Sylvere stood at the bottom of the markt alongside a narrow, cobble-stone street of the same name, Marktstraat. Facing the road and a row of buildings on the other side, he realized he was hungry. He turned around, now facing the markt, and looked down at the digital watch on his right wrist. It was 9:27.
When Sylvere looked up from his watch, he saw in the middle of the markt a young woman bending over a baby carriage, peering into its interior. Next to the woman stood a small girl, who held a partially-eaten, powdered doughnut in one hand and with the other tugged on the floral-print dress of her mother. The thought occurred to Sylvere that he and his wife, Josephine, never had used a baby carriage with any of their six children. They never could afford such a luxury. Either Josephine carried her babies in her arms or the older children were responsible for carrying their younger siblings.

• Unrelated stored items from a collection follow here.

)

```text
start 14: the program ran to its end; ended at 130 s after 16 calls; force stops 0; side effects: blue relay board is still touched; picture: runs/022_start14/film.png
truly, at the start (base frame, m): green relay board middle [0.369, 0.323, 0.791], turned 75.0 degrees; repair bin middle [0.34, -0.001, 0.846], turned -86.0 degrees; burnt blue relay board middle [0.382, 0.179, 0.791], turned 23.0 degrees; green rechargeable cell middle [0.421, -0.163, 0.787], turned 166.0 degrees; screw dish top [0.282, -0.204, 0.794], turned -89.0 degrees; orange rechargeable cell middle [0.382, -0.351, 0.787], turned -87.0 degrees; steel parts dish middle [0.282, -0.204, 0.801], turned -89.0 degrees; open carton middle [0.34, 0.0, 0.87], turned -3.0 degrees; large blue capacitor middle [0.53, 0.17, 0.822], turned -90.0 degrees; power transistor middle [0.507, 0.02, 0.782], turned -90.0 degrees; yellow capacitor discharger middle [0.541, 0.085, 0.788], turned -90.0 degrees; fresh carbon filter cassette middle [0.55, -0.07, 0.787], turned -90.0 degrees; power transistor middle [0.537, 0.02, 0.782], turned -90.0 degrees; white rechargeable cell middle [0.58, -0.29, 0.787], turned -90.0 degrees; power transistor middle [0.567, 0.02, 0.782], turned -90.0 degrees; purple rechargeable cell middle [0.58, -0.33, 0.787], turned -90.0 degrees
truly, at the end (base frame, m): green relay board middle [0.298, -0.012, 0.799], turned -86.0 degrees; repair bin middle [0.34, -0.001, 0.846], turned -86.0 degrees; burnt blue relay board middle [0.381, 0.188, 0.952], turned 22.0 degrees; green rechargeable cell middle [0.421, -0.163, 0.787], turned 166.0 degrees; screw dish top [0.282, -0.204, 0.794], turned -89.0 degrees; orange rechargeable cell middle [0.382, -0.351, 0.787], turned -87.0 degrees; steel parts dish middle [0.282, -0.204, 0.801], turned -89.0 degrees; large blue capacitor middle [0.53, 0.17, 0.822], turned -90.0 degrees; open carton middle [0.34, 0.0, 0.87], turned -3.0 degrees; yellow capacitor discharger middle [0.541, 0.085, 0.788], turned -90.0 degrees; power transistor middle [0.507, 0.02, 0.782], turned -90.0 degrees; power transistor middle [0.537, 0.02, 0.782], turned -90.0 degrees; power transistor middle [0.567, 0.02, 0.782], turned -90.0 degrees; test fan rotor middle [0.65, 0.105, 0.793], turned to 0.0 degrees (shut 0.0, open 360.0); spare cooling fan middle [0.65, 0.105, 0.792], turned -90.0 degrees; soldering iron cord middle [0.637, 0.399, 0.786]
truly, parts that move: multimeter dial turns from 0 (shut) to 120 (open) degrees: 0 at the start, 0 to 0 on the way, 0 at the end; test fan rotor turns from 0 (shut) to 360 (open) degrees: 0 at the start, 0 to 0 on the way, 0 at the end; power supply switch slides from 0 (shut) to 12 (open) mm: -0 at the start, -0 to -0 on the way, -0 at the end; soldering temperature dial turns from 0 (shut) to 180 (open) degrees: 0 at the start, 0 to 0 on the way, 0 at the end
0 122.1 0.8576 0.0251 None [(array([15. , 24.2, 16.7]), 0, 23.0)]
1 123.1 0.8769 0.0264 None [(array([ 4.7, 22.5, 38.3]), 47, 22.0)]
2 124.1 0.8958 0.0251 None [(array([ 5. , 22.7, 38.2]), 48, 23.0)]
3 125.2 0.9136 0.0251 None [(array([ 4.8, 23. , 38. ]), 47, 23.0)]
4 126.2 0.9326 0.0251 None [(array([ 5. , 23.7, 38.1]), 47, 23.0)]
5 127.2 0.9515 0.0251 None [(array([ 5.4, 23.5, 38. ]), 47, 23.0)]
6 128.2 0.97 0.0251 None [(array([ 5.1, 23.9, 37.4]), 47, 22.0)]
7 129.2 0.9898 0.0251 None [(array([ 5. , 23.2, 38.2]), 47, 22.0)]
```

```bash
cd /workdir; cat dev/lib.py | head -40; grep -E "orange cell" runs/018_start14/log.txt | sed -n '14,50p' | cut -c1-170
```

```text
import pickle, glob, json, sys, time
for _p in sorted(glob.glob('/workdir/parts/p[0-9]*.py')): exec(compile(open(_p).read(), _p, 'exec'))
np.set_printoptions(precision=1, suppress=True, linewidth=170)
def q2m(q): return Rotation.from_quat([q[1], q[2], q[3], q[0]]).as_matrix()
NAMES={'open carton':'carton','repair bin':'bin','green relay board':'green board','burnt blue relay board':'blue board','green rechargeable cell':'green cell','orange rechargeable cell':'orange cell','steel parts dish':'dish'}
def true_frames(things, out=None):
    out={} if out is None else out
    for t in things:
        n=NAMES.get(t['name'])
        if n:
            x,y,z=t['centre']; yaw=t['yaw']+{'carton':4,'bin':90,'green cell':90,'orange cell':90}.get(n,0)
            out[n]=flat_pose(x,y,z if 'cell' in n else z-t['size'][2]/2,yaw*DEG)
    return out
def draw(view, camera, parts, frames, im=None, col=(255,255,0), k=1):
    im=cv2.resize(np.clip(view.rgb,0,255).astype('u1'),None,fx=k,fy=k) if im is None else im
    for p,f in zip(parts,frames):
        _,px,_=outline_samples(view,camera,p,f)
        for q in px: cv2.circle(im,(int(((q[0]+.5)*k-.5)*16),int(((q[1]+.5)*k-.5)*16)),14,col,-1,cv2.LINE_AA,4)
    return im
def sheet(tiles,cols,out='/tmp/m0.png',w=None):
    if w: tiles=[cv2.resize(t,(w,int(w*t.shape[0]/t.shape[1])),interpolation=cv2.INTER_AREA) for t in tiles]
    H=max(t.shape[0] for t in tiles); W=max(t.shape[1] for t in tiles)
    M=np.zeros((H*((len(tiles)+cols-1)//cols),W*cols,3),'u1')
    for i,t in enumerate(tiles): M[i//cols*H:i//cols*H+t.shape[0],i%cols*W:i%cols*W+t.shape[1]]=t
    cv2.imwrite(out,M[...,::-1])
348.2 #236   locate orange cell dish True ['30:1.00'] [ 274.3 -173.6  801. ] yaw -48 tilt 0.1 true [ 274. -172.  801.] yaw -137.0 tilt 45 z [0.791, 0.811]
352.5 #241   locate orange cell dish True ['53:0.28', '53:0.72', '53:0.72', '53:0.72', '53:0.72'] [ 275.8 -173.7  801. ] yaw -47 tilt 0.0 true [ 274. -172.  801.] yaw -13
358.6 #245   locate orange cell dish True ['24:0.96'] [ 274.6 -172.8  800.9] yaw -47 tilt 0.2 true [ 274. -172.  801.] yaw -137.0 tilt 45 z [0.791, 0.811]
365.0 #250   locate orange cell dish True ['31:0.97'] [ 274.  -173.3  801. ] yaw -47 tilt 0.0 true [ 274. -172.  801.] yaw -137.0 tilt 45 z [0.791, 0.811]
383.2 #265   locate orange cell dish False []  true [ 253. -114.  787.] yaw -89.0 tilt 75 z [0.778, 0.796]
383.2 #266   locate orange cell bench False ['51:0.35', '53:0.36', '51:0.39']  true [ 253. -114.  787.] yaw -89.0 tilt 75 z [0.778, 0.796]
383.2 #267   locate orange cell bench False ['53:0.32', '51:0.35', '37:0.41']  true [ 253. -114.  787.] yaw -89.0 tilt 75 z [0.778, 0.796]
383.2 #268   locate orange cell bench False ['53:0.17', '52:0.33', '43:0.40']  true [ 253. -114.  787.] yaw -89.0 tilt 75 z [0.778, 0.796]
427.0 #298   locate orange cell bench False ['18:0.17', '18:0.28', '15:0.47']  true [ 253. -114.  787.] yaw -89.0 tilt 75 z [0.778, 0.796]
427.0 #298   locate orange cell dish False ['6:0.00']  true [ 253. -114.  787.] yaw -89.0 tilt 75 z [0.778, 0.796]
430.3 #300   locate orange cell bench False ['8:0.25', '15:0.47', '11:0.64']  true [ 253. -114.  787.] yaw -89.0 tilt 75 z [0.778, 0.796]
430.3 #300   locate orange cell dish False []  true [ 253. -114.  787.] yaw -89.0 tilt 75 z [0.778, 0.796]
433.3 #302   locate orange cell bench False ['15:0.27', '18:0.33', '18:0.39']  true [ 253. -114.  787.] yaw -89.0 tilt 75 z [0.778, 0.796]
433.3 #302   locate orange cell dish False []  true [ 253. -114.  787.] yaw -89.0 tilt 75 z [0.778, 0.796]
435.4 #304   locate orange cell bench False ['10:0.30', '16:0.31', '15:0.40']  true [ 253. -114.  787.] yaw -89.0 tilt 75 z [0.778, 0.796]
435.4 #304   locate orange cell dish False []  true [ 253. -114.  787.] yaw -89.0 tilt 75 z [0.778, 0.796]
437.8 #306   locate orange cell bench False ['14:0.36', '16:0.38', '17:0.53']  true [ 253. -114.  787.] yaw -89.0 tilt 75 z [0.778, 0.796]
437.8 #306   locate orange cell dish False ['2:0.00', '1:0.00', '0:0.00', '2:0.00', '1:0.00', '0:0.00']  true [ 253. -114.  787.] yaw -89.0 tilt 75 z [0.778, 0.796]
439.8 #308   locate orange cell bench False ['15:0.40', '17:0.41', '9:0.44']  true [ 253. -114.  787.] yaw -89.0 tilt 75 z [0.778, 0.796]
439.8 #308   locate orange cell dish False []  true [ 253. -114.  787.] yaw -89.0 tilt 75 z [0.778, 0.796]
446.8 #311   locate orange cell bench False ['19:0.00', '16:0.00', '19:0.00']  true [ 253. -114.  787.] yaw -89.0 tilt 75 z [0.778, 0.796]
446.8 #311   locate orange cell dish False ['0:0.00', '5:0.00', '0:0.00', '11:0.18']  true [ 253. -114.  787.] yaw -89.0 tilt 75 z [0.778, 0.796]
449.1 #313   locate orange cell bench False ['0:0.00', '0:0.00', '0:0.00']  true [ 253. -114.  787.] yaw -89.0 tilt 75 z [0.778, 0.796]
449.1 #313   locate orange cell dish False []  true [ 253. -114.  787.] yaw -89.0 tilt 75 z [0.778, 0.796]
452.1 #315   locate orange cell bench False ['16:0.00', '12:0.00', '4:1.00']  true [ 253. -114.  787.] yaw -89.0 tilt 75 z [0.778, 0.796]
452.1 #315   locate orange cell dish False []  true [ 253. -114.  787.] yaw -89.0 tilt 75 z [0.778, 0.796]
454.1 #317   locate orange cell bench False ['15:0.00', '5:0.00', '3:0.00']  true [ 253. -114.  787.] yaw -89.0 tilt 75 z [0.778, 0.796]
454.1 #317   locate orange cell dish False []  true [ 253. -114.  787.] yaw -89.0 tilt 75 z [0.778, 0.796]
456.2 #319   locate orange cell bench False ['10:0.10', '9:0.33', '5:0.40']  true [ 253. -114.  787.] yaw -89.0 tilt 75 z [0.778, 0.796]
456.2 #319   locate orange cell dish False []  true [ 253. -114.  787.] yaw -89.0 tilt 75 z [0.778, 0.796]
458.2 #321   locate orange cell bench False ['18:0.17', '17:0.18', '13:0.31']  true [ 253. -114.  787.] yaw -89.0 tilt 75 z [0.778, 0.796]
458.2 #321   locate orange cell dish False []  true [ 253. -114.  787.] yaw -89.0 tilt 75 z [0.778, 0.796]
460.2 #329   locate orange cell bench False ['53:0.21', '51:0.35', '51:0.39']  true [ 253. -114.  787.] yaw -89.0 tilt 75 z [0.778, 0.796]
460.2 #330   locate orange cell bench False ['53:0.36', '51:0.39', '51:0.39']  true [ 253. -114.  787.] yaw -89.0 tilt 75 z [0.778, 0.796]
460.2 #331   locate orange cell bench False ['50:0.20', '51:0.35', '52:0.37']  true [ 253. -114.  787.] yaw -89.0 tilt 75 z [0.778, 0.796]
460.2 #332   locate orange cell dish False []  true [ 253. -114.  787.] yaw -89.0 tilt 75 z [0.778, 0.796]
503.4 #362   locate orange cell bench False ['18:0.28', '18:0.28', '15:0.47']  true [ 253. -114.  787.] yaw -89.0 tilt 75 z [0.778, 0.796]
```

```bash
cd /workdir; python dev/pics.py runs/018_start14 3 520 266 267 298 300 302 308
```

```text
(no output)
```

Sylvere noticed the arrangement of the gray and pale-pink stones in alternating patterns on the ground as they extended up a gentle slope to the buildings on the opposite side of the open space. Then he noticed the restaurant, Het Park, where the previous evening he had encountered initially Penelope and subsequently Chérubin. To the right of the restaurant but slightly further away, the massive Catholic church, Sint-Jan Evangelistkerk, loomed over the center of town.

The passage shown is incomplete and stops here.